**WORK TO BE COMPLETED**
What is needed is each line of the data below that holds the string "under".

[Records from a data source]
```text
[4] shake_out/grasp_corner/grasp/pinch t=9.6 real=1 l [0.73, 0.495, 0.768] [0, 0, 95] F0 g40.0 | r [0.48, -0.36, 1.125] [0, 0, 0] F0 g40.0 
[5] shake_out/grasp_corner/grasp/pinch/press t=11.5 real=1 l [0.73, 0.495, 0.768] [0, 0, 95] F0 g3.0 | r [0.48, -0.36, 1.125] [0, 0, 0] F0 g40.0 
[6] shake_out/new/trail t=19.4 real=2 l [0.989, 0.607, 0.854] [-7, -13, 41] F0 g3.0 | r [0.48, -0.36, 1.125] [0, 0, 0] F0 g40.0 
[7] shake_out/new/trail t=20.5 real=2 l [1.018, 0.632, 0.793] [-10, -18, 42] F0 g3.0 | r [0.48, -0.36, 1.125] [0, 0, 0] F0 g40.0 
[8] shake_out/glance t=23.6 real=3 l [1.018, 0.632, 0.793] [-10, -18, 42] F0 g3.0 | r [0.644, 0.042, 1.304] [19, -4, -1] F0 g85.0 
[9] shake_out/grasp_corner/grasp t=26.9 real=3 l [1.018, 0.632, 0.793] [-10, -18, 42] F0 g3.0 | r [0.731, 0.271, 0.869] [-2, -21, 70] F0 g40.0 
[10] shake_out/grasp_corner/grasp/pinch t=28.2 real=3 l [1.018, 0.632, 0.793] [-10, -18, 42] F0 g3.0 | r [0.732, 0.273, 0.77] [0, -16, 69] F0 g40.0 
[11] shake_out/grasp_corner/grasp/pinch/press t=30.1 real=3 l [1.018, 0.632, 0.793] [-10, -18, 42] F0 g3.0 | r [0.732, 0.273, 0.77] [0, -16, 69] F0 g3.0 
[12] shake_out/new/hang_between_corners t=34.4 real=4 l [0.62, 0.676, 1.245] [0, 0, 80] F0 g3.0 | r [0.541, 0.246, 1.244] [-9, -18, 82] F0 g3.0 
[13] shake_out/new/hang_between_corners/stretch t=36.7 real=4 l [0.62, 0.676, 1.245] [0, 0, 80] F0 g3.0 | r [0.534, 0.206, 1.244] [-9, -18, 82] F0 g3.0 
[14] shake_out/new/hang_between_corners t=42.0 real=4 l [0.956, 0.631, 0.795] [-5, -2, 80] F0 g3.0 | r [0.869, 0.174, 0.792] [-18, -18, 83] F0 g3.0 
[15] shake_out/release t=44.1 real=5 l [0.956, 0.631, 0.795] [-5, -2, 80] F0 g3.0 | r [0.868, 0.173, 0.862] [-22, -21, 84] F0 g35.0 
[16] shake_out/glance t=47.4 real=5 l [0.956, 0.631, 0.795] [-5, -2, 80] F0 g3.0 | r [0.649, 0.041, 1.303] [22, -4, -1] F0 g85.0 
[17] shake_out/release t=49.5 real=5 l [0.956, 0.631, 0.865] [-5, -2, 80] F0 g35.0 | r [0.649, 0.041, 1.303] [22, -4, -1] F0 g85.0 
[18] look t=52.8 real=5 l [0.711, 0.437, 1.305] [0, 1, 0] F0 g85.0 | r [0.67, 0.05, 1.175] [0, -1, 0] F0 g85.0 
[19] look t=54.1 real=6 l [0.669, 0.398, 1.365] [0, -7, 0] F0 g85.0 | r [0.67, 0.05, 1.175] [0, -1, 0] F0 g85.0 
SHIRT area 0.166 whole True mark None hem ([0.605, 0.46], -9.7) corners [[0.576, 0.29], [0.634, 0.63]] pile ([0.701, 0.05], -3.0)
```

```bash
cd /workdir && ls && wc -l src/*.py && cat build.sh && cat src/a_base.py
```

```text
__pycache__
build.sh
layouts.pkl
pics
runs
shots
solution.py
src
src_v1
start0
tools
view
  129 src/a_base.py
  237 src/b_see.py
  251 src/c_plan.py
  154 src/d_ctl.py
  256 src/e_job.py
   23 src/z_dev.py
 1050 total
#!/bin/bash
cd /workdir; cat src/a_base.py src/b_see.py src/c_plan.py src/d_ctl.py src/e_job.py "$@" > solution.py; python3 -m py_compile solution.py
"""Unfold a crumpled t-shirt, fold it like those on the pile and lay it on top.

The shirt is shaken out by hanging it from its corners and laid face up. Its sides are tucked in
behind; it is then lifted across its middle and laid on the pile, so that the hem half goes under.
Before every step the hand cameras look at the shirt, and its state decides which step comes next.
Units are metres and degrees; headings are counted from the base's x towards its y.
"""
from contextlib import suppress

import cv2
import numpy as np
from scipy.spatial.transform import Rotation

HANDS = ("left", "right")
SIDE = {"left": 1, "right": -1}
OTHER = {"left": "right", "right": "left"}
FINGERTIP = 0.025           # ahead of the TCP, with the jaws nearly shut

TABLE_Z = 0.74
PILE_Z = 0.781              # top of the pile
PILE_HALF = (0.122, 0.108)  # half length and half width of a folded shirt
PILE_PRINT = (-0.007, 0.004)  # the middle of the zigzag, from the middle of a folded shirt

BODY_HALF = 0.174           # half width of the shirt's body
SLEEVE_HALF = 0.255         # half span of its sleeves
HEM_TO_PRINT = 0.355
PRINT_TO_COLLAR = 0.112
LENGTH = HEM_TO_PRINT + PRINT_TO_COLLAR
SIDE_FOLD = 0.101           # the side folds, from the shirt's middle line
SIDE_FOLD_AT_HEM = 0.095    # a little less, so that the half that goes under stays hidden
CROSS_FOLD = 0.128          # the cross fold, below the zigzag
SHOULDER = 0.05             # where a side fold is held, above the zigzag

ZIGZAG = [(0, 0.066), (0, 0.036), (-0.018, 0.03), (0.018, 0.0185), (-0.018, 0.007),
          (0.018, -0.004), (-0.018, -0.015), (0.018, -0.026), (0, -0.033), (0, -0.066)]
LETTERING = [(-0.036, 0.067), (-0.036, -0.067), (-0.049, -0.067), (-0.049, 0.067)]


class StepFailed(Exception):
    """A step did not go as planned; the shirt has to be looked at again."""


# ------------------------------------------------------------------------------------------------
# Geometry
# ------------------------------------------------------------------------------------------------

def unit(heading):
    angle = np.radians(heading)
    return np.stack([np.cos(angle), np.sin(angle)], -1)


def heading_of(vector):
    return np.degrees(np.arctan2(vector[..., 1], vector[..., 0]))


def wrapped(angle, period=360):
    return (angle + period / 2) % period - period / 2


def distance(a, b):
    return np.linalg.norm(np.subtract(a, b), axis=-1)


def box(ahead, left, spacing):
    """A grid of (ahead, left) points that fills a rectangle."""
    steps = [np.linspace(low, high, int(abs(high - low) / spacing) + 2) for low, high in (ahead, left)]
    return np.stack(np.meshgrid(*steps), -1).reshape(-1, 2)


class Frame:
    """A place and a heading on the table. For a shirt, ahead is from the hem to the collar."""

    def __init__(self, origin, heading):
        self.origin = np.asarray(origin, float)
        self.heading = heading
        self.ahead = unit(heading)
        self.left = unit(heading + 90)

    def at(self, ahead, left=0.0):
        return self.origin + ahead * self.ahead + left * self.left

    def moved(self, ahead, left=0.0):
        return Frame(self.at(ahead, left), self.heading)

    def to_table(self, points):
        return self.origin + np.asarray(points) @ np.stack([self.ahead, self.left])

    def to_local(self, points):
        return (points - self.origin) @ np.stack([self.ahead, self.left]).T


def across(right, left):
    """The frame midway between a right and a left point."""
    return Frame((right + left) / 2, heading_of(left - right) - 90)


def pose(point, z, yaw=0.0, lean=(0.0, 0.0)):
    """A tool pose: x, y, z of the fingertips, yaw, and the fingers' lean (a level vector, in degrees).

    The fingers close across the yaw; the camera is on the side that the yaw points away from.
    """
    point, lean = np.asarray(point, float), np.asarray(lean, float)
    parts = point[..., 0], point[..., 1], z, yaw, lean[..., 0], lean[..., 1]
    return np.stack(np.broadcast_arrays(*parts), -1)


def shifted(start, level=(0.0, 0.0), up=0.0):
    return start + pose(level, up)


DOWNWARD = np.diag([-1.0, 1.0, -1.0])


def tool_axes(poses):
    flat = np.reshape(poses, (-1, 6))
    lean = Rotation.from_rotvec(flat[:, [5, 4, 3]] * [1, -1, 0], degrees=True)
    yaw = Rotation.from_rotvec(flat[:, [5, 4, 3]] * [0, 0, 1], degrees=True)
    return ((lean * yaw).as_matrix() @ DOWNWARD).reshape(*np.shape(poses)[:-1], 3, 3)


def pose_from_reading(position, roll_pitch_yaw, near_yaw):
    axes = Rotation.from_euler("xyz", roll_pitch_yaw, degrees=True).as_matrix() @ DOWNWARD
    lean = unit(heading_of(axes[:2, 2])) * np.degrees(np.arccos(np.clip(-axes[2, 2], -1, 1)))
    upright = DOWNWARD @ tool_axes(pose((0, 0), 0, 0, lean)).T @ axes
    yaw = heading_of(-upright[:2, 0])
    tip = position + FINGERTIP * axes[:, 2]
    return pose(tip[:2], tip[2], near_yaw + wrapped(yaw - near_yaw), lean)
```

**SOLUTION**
behind; it is then lifted across its middle and laid on the pile, so that the hem half goes under.
SIDE_FOLD_AT_HEM = 0.095    # a little less, so that the half that goes under stays hidden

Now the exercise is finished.